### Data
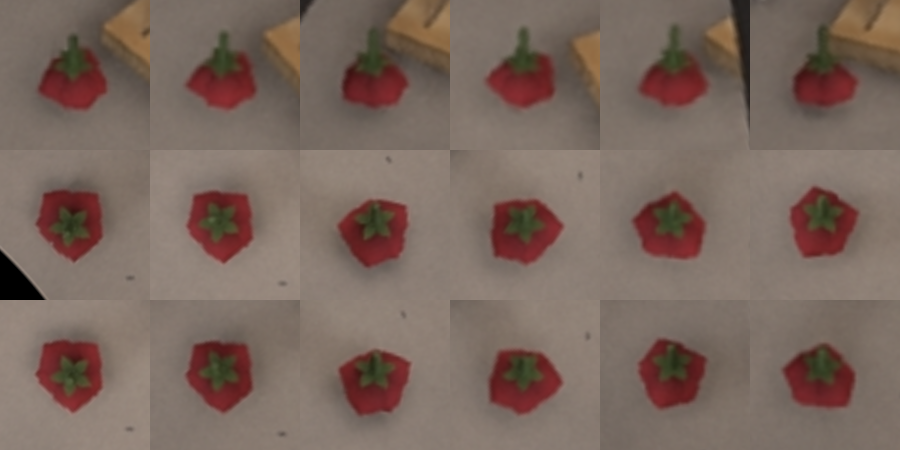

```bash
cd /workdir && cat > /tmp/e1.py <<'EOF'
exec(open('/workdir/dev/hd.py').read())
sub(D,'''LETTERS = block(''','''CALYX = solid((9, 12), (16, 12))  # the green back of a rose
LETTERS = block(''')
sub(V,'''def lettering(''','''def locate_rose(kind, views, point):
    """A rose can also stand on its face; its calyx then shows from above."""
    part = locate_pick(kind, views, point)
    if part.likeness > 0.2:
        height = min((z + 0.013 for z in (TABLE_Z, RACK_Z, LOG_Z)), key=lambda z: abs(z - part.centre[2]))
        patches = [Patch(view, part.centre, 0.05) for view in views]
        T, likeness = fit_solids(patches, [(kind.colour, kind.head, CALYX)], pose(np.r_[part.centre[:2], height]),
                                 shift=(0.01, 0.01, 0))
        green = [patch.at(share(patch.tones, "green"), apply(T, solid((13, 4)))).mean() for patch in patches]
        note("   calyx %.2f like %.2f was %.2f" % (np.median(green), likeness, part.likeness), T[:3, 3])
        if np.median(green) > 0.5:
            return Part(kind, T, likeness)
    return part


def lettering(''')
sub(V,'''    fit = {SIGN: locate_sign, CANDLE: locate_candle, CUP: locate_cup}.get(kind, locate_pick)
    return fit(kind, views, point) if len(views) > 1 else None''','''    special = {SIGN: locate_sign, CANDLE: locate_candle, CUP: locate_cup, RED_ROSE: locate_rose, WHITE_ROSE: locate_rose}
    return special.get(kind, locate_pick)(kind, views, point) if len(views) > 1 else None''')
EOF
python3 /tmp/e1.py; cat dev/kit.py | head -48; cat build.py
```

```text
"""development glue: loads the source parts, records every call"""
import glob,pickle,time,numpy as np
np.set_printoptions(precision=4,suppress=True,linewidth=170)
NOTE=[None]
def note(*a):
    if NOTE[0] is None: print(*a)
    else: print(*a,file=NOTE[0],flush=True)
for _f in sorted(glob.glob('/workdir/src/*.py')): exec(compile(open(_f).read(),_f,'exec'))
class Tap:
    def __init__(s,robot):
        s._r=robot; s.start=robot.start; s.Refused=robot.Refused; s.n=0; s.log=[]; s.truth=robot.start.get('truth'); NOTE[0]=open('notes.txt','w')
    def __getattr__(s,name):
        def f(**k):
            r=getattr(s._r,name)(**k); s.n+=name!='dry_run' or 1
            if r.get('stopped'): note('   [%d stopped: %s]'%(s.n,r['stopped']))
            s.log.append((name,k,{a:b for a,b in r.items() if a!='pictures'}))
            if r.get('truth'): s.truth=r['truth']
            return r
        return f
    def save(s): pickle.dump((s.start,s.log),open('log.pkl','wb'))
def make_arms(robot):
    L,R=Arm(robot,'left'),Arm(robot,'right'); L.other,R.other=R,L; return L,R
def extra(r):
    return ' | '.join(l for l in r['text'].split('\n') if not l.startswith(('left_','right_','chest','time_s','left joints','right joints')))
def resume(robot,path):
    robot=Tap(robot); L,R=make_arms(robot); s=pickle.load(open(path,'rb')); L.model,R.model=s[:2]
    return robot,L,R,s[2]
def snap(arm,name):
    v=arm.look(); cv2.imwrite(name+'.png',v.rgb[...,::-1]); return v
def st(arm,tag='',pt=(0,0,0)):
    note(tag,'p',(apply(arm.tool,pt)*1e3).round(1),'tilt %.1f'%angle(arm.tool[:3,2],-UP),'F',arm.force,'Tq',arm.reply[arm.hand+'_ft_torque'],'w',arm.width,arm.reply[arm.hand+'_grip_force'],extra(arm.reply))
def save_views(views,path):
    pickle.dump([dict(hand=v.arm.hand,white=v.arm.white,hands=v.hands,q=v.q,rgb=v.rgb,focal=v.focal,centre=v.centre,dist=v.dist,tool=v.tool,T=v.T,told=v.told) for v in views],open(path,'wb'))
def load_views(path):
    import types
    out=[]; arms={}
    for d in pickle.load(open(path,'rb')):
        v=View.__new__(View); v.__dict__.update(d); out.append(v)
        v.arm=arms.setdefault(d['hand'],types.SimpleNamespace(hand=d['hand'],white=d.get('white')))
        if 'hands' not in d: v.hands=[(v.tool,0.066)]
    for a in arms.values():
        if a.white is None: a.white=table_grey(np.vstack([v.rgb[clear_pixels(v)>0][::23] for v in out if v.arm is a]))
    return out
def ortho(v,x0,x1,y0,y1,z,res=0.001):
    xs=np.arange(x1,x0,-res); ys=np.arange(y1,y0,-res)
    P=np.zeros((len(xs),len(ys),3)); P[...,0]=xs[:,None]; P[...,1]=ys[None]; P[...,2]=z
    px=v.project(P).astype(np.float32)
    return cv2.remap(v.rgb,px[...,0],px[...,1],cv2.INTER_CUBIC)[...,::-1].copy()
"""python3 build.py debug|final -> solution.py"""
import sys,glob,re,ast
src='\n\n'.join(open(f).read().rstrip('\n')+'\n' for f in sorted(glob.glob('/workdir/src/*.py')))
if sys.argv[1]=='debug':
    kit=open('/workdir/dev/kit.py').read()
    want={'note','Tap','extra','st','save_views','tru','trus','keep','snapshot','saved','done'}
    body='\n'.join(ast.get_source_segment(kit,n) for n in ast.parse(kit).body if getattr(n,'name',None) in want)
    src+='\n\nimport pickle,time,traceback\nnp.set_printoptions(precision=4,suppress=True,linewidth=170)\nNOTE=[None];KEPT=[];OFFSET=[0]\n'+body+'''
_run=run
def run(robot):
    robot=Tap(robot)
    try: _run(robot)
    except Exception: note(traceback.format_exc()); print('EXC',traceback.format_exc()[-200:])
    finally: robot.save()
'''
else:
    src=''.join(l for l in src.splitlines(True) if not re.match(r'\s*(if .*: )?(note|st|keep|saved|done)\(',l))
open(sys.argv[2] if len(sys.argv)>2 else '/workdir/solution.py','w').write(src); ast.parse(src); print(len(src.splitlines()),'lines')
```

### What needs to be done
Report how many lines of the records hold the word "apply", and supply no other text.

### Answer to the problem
2